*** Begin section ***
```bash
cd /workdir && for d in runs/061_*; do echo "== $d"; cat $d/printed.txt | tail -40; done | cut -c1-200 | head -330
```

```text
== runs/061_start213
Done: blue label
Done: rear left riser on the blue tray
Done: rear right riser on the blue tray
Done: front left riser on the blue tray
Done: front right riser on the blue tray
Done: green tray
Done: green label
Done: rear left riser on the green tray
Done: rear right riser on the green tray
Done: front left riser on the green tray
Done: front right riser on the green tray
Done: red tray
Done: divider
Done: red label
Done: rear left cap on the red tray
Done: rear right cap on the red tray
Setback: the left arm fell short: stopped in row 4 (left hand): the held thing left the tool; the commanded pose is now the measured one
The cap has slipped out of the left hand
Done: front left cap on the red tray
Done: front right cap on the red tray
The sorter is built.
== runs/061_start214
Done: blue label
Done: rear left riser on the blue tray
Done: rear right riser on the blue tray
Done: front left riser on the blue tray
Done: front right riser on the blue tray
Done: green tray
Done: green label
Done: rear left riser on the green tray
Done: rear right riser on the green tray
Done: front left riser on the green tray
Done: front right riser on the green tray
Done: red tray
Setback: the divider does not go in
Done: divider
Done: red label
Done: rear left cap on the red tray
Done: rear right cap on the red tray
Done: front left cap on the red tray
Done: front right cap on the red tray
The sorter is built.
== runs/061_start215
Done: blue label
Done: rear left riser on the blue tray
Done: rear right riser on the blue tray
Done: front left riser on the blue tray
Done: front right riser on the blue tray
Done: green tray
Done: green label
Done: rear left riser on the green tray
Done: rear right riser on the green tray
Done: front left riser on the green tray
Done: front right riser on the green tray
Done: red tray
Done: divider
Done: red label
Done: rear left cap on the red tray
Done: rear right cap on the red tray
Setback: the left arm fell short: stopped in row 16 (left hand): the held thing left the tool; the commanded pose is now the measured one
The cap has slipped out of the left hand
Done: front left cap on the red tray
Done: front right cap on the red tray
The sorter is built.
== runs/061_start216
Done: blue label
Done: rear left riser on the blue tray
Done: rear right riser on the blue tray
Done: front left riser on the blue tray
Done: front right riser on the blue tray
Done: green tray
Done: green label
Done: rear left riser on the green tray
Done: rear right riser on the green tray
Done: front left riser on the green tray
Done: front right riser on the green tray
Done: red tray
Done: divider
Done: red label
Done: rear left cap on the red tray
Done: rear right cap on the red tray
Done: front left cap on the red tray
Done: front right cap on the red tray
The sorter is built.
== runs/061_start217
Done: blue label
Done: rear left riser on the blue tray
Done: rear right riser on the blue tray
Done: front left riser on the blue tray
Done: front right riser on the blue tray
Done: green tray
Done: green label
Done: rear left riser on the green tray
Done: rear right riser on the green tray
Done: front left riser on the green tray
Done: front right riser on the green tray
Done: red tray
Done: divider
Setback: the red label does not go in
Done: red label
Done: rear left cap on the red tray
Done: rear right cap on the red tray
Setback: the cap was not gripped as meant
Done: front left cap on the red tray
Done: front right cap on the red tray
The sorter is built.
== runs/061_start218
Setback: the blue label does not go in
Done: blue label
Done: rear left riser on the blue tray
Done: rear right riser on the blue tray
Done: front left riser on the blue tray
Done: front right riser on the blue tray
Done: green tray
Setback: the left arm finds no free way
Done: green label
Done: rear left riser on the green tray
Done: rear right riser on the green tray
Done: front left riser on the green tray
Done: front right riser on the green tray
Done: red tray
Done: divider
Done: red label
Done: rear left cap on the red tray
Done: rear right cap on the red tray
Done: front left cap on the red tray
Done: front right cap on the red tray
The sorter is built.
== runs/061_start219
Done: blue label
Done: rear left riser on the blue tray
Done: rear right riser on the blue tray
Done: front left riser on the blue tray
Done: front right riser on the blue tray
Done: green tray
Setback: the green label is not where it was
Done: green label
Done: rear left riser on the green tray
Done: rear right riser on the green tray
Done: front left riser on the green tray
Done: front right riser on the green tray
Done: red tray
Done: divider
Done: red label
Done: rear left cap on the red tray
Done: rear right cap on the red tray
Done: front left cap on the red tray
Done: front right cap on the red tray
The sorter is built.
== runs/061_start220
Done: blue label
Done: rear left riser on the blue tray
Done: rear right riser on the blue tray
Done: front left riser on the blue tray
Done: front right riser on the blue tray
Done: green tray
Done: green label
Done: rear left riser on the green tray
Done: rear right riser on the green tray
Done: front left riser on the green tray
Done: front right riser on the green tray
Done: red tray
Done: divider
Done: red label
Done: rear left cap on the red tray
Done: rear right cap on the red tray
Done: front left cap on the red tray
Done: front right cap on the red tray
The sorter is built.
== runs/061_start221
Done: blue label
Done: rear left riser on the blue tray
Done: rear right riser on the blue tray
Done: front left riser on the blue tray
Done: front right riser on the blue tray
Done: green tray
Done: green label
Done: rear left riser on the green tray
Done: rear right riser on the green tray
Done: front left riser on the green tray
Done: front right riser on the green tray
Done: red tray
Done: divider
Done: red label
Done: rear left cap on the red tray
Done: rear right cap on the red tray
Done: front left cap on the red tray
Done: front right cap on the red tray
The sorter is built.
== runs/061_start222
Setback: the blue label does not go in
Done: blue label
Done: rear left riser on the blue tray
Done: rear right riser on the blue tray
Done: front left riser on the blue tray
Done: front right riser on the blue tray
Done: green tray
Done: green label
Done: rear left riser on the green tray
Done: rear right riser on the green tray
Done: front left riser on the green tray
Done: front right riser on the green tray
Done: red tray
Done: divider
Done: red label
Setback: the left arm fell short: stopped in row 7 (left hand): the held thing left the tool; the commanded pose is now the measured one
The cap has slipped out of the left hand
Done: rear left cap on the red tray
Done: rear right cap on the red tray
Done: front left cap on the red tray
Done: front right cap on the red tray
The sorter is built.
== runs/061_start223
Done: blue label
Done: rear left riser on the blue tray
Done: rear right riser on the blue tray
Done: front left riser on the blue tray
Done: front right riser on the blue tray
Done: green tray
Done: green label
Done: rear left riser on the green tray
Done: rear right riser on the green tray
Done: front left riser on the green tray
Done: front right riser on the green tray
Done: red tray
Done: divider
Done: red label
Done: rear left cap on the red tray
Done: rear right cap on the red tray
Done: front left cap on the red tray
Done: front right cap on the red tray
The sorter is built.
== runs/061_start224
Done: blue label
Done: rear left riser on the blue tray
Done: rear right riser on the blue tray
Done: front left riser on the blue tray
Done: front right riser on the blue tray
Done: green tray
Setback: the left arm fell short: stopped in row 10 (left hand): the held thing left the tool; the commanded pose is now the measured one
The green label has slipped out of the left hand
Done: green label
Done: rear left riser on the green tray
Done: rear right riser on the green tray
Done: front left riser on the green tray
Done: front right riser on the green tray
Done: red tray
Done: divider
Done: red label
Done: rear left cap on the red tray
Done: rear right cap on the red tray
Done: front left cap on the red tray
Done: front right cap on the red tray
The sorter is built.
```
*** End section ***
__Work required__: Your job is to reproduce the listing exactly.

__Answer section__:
```bash
cd /workdir && for d in runs/061_*; do echo "== $d"; cat $d/printed.txt | tail -40; done | cut -c1-200 | head -330
```

```text
== runs/061_start213
Done: blue label
Done: rear left riser on the blue tray
Done: rear right riser on the blue tray
Done: front left riser on the blue tray
Done: front right riser on the blue tray
Done: green tray
Done: green label
Done: rear left riser on the green tray
Done: rear right riser on the green tray
Done: front left riser on the green tray
Done: front right riser on the green tray
Done: red tray
Done: divider
Done: red label
Done: rear left cap on the red tray
Done: rear right cap on the red tray
Setback: the left arm fell short: stopped in row 4 (left hand): the held thing left the tool; the commanded pose is now the measured one
The cap has slipped out of the left hand
Done: front left cap on the red tray
Done: front right cap on the red tray
The sorter is built.
== runs/061_start214
Done: blue label
Done: rear left riser on the blue tray
Done: rear right riser on the blue tray
Done: front left riser on the blue tray
Done: front right riser on the blue tray
Done: green tray
Done: green label
Done: rear left riser on the green tray
Done: rear right riser on the green tray
Done: front left riser on the green tray
Done: front right riser on the green tray
Done: red tray
Setback: the divider does not go in
Done: divider
Done: red label
Done: rear left cap on the red tray
Done: rear right cap on the red tray
Done: front left cap on the red tray
Done: front right cap on the red tray
The sorter is built.
== runs/061_start215
Done: blue label
Done: rear left riser on the blue tray
Done: rear right riser on the blue tray
Done: front left riser on the blue tray
Done: front right riser on the blue tray
Done: green tray
Done: green label
Done: rear left riser on the green tray
Done: rear right riser on the green tray
Done: front left riser on the green tray
Done: front right riser on the green tray
Done: red tray
Done: divider
Done: red label
Done: rear left cap on the red tray
Done: rear right cap on the red tray
Setback: the left arm fell short: stopped in row 16 (left hand): the held thing left the tool; the commanded pose is now the measured one
The cap has slipped out of the left hand
Done: front left cap on the red tray
Done: front right cap on the red tray
The sorter is built.
== runs/061_start216
Done: blue label
Done: rear left riser on the blue tray
Done: rear right riser on the blue tray
Done: front left riser on the blue tray
Done: front right riser on the blue tray
Done: green tray
Done: green label
Done: rear left riser on the green tray
Done: rear right riser on the green tray
Done: front left riser on the green tray
Done: front right riser on the green tray
Done: red tray
Done: divider
Done: red label
Done: rear left cap on the red tray
Done: rear right cap on the red tray
Done: front left cap on the red tray
Done: front right cap on the red tray
The sorter is built.
== runs/061_start217
Done: blue label
Done: rear left riser on the blue tray
Done: rear right riser on the blue tray
Done: front left riser on the blue tray
Done: front right riser on the blue tray
Done: green tray
Done: green label
Done: rear left riser on the green tray
Done: rear right riser on the green tray
Done: front left riser on the green tray
Done: front right riser on the green tray
Done: red tray
Done: divider
Setback: the red label does not go in
Done: red label
Done: rear left cap on the red tray
Done: rear right cap on the red tray
Setback: the cap was not gripped as meant
Done: front left cap on the red tray
Done: front right cap on the red tray
The sorter is built.
== runs/061_start218
Setback: the blue label does not go in
Done: blue label
Done: rear left riser on the blue tray
Done: rear right riser on the blue tray
Done: front left riser on the blue tray
Done: front right riser on the blue tray
Done: green tray
Setback: the left arm finds no free way
Done: green label
Done: rear left riser on the green tray
Done: rear right riser on the green tray
Done: front left riser on the green tray
Done: front right riser on the green tray
Done: red tray
Done: divider
Done: red label
Done: rear left cap on the red tray
Done: rear right cap on the red tray
Done: front left cap on the red tray
Done: front right cap on the red tray
The sorter is built.
== runs/061_start219
Done: blue label
Done: rear left riser on the blue tray
Done: rear right riser on the blue tray
Done: front left riser on the blue tray
Done: front right riser on the blue tray
Done: green tray
Setback: the green label is not where it was
Done: green label
Done: rear left riser on the green tray
Done: rear right riser on the green tray
Done: front left riser on the green tray
Done: front right riser on the green tray
Done: red tray
Done: divider
Done: red label
Done: rear left cap on the red tray
Done: rear right cap on the red tray
Done: front left cap on the red tray
Done: front right cap on the red tray
The sorter is built.
== runs/061_start220
Done: blue label
Done: rear left riser on the blue tray
Done: rear right riser on the blue tray
Done: front left riser on the blue tray
Done: front right riser on the blue tray
Done: green tray
Done: green label
Done: rear left riser on the green tray
Done: rear right riser on the green tray
Done: front left riser on the green tray
Done: front right riser on the green tray
Done: red tray
Done: divider
Done: red label
Done: rear left cap on the red tray
Done: rear right cap on the red tray
Done: front left cap on the red tray
Done: front right cap on the red tray
The sorter is built.
== runs/061_start221
Done: blue label
Done: rear left riser on the blue tray
Done: rear right riser on the blue tray
Done: front left riser on the blue tray
Done: front right riser on the blue tray
Done: green tray
Done: green label
Done: rear left riser on the green tray
Done: rear right riser on the green tray
Done: front left riser on the green tray
Done: front right riser on the green tray
Done: red tray
Done: divider
Done: red label
Done: rear left cap on the red tray
Done: rear right cap on the red tray
Done: front left cap on the red tray
Done: front right cap on the red tray
The sorter is built.
== runs/061_start222
Setback: the blue label does not go in
Done: blue label
Done: rear left riser on the blue tray
Done: rear right riser on the blue tray
Done: front left riser on the blue tray
Done: front right riser on the blue tray
Done: green tray
Done: green label
Done: rear left riser on the green tray
Done: rear right riser on the green tray
Done: front left riser on the green tray
Done: front right riser on the green tray
Done: red tray
Done: divider
Done: red label
Setback: the left arm fell short: stopped in row 7 (left hand): the held thing left the tool; the commanded pose is now the measured one
The cap has slipped out of the left hand
Done: rear left cap on the red tray
Done: rear right cap on the red tray
Done: front left cap on the red tray
Done: front right cap on the red tray
The sorter is built.
== runs/061_start223
Done: blue label
Done: rear left riser on the blue tray
Done: rear right riser on the blue tray
Done: front left riser on the blue tray
Done: front right riser on the blue tray
Done: green tray
Done: green label
Done: rear left riser on the green tray
Done: rear right riser on the green tray
Done: front left riser on the green tray
Done: front right riser on the green tray
Done: red tray
Done: divider
Done: red label
Done: rear left cap on the red tray
Done: rear right cap on the red tray
Done: front left cap on the red tray
Done: front right cap on the red tray
The sorter is built.
== runs/061_start224
Done: blue label
Done: rear left riser on the blue tray
Done: rear right riser on the blue tray
Done: front left riser on the blue tray
Done: front right riser on the blue tray
Done: green tray
Setback: the left arm fell short: stopped in row 10 (left hand): the held thing left the tool; the commanded pose is now the measured one
The green label has slipped out of the left hand
Done: green label
Done: rear left riser on the green tray
Done: rear right riser on the green tray
Done: front left riser on the green tray
Done: front right riser on the green tray
Done: red tray
Done: divider
Done: red label
Done: rear left cap on the red tray
Done: rear right cap on the red tray
Done: front left cap on the red tray
Done: front right cap on the red tray
The sorter is built.
```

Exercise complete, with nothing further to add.